Let's return for a moment to the cookbook hoards of the hunting and non-hunting cooks above.  While both are collections of instruction on cooking, the two are plainly disparate.  While the shelves of the hunter and fisher are populated with those books dedicated to preparation of game and fish, the collection of the non-hunter is generally more diverse.

Here's the thing (and finally, a tad breathlessly, the point).  There should be little difference between the two libraries in my opinion.  Just as in charcuterie, game meats and wild-caught fish very often lend themselves to more mainstream cooking and cookbooks.  With a few caveats.

Game meats do require more careful treatment than a fatty farm-raised duck or marbled beef from the store.  Most of our game animals are Olympic level athletes in human terms, and live on a skinning knife's edge of caloric intake versus effort required to gain those calories their entire lives.  As such, their meat is lean and mean.  This immediately informs the wise game cook.  With most cuts of game there are only two ways to go when it comes to temperature; low and slow or fast and hot.  We can either braise or blaze.  Slow cook that shoulder until it's nearly falling apart or flash that steak on and off the grill before things start heading dangerously into Michelin territory -- the tires, not the stars.

Deer liver dirty rice
And there are obvious seasoning differences.  All that wailing and gnashing of teeth about soaking the flavor out of our game meats came from the fact that they do have a stronger taste, in general, than the protein normally found sitting on that gross blood diaper in the store.  Seasonings have to be adjusted.  Stronger herbs and sauces can come out to play, more smoke can be applied.  It takes practice, but nearly any recipe from a mainstream cookbook can be adapted to similar game meat or fish.

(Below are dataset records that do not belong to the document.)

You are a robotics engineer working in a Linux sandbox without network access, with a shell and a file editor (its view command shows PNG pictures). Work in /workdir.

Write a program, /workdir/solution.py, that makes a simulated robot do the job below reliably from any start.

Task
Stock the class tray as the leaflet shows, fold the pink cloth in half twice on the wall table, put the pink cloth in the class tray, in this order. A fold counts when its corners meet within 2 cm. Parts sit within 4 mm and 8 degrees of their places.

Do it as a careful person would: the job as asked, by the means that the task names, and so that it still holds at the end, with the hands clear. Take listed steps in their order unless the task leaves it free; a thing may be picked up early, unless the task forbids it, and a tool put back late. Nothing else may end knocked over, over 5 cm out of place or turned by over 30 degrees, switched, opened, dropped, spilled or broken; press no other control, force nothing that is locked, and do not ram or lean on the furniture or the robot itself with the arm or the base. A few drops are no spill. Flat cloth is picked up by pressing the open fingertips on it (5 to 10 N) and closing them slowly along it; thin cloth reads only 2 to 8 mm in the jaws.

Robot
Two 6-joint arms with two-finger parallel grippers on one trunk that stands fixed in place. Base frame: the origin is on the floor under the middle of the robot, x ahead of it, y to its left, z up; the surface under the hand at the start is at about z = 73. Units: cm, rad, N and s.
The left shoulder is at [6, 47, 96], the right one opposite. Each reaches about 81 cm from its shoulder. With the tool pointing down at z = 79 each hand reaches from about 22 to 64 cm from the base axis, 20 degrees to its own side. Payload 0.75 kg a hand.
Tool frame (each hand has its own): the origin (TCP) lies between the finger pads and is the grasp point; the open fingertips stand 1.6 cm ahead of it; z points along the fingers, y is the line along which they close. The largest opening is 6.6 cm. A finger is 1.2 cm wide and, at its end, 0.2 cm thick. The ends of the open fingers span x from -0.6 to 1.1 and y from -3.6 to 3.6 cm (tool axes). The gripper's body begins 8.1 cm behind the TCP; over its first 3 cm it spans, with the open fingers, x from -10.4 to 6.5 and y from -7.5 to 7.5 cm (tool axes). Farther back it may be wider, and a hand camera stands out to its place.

Once the cook begins to consider the act of preparing food more in terms of ratios and techniques than measures and stopwatches, an entire world of game cookery can be conveniently pilfered from the world of cookbooks never intended to be addressed to venison or duck or bear by their authors.

There's a whole bountiful world of crossover out there, simply waiting for hunters and fishers to try, no longer constrained by recipes found only in fish and game cookbooks.